In my nightmare, the terrorists physically lugged 100-pound bags of dry chemicals to the edge of a reservoir and dumped the contents into the water. It probably would have been easy to do back then, before terrorism got rolling and we started keeping a better eye on critical infrastructure. But today a lot of that surveillance is carried out by automated systems.
Automated systems like the one used to control and monitor chemical levels in a Pinellas County, Florida town’s water supply (Oldsmar, which coincidentally is a suburb of Tampa). Automated systems have made it possible for malicious hackers … terrorists … to mess with a city’s water supply remotely, from the safety of their mothers’ basements. In this case, by getting into a water treatment plant’s software and increasing the amount of sodium hydroxide (lye) in the water from 100 parts per million to 11,100 parts per million. Luckily a water department operator saw it happening on a computer monitor and immediately took control, reducing the levels back to 100 parts per million.
Had the terror-hackers (© me) succeeded, would that much lye in the water have poisoned the citizens of Oldsmar? “I’m not a chemist,” Pinellas County Sheriff Bob Gualtieri says. “But I can tell you what I do know is … if you put that amount of that substance into the drinking water, it’s not a good thing.”
Just ask the citizens of Flint, Michigan, whose drinking water has poisoned a generation of children. While that was a deliberate act by city and state authorities, I don’t think the mayor and governor meant to poison people, unlike the still-at-large actors who went after the water supply of Oldsmar, Florida … but either way, messing with drinking water is pretty goddamn personal.
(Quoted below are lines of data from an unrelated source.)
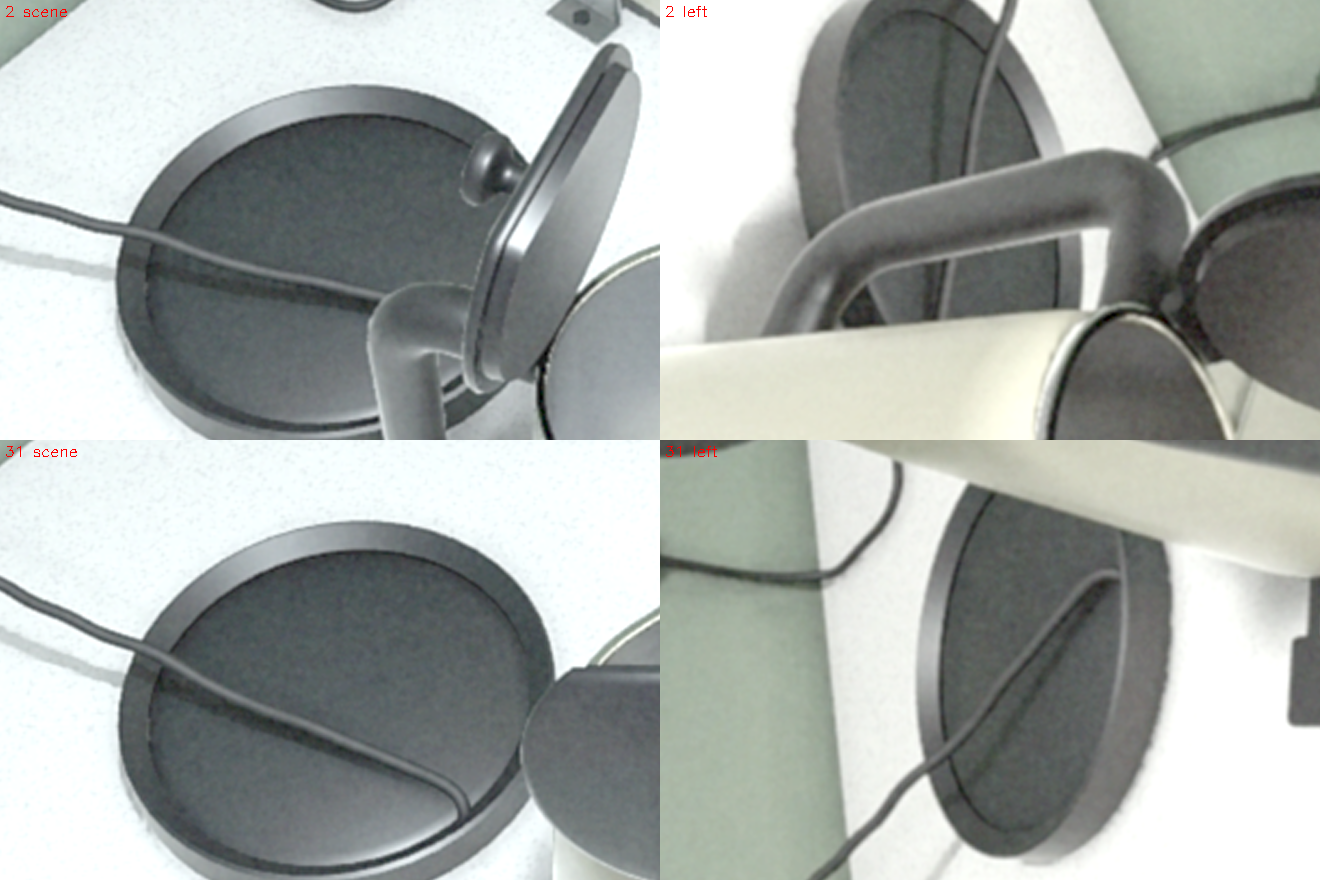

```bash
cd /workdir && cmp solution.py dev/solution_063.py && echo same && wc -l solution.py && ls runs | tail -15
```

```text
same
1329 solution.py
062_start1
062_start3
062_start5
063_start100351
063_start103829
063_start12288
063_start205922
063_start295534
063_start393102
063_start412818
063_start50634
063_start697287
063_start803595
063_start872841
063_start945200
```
Where am I going with all this? Not where you might think.
Remember the Pinellas County water department worker who saw the sodium hydroxide level being changed and immediately changed it back? Had he or she not been watching the monitors, this might have been another Flint. Or worse.
If there’s a better argument for continuing to hire humans … lots and lots of humans … to monitor automated processes, I can’t think of one. President Biden, are you listening? Jobs, a la FDR’s Depression-era WPA, need to be central to your infrastructure plan. We can’t do much about robots and automated systems taking jobs from humans … but if we’re smart we’ll rehire those same humans to keep an eye on the machines. And before you say it, no one needs to “learn to code” to read what’s happening on a computer display. Or even get a college degree.